Polemik Dugaan Ijazah Palsu Jokowi, Kemana Intelijen?

Ijazah S1 Jokowi yang beredar di media sosial (Foto: Ist)

JAKARTA, Mediakarya – Pengamat politik dan kebijakan publik Irwan Suhanto menduga ada sekenario besar di balik polemik dugaan ijazah palsu milik Presiden ke 7 Joko Widodo yang saat ini terus bergulir di ruang publik.

Dia mempertanyakan jika kasus dugaan ijazah palsu itu baru mencuat setelah Jokowi sudah tidak menjabat sebagai pejabat publik, baik itu Wali Kota Solo, Gubernur DKI maupun Presiden RI dua periode.

Irwan mengisahkan sosok Sarwono Kusumaatmaja di saat uisa 40 tahun saat dicalonkan sebagai Sekjen Golkar di era orde baru. Di mana sebelum menjabat terlebih dahulu di-profiling. Seperti di mana SD, SMP-nya, temannya siapa, SMA-nya di mana, kuliahnya, teman dia selama kuliah siapa, setelah itu dia kerja di mana aja, ijazahnya bagimana asli atau tidak.

“Dan itu memang tugas intelijen negara sebagai institusi yang berwenang untuk memprofiling calon Padahal di era intelijen ’80-’90-an teknologi belum secanggih sekarang. Itu aja udah diprofiling. Nah, hari ini mau jadi pejabat mana pun kita di-profiling. Mau jadi caleg aja di-profiling apalagi mau mencalonkan presiden,” ungkap Irwan kepada Mediakarya di Jakarta, Ahad (12/10/2025).

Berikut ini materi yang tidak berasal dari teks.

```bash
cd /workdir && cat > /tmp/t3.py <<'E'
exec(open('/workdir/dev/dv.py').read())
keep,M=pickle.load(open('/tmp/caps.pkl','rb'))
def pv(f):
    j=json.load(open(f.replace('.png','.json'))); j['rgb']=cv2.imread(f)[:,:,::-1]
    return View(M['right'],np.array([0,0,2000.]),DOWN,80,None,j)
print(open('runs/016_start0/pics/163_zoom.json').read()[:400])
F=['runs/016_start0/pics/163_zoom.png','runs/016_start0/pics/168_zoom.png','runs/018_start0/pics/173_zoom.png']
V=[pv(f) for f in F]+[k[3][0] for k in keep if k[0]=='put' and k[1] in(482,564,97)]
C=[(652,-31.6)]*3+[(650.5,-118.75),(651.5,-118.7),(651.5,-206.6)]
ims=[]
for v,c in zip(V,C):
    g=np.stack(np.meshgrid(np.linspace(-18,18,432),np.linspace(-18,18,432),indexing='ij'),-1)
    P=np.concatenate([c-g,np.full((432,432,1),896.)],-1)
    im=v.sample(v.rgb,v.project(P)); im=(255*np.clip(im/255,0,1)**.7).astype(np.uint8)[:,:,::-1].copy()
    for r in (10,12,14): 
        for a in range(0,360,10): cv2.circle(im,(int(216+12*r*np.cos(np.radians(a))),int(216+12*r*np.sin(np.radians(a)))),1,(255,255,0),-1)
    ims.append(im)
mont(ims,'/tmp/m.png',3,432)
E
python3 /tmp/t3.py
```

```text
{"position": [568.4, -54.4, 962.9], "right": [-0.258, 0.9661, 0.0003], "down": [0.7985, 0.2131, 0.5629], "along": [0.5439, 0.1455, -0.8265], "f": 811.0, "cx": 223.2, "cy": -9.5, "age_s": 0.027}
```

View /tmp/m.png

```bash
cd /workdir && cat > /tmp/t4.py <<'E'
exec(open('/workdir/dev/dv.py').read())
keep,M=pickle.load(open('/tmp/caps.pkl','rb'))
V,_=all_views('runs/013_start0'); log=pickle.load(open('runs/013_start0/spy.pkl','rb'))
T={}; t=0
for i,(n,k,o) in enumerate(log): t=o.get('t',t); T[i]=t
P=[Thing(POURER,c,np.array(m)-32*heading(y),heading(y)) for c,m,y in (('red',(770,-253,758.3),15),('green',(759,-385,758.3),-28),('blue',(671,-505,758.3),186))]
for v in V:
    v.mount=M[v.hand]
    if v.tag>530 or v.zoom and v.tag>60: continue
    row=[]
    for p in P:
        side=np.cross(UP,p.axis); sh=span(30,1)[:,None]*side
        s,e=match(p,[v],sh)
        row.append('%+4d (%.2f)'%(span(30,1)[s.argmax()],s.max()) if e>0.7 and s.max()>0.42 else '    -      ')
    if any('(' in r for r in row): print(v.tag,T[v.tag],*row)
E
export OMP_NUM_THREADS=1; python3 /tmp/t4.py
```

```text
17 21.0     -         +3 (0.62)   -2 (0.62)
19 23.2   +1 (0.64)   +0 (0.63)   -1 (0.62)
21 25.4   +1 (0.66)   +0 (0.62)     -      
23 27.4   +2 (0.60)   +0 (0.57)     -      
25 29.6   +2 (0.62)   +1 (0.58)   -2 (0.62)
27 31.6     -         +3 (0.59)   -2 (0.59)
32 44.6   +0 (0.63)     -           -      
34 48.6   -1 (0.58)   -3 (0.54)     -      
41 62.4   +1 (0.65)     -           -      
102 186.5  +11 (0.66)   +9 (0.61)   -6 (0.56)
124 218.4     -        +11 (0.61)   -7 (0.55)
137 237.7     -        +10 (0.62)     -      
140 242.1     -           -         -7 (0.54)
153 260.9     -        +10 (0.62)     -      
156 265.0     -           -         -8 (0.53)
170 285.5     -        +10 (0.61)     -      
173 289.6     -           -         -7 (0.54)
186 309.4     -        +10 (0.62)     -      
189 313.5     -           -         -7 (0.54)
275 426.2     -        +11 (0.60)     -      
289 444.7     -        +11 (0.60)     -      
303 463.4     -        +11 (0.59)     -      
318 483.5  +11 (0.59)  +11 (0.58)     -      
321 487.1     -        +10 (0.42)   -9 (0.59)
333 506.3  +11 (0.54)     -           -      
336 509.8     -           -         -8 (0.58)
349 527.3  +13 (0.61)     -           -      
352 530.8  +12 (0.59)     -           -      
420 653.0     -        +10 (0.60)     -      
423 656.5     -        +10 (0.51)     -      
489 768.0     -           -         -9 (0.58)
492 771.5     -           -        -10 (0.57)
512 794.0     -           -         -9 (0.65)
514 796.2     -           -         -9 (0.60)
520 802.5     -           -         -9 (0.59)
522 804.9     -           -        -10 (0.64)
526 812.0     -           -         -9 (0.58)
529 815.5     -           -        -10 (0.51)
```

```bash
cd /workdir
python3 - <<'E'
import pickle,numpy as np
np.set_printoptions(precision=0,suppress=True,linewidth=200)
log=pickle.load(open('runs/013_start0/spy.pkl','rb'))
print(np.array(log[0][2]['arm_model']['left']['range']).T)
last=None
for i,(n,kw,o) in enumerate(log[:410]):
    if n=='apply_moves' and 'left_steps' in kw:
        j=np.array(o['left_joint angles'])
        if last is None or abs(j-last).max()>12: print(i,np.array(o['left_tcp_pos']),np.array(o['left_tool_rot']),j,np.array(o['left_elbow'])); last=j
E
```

Jika sekelas pejabat-pejabat di bawah presiden saja ada profiling, dia pun memastikan bahwa setiap calon presiden yang akan bertarung dalam Pilpres maka sebelumnya di-profiling oleh lembaga yang berwenang.

“Lalu tiba-tiba setelah 10 tahun berkuasa baru kita ribut soal ijazahnya palsu. Nah, selama 10 tahun ini lembaga-lembaga yang tugasnya mem-profiling ke mana? Atau jangan-jangan mereka bagian integral di balik skenario munculnya ijazah Jokowi ini,” ungkap Irwan.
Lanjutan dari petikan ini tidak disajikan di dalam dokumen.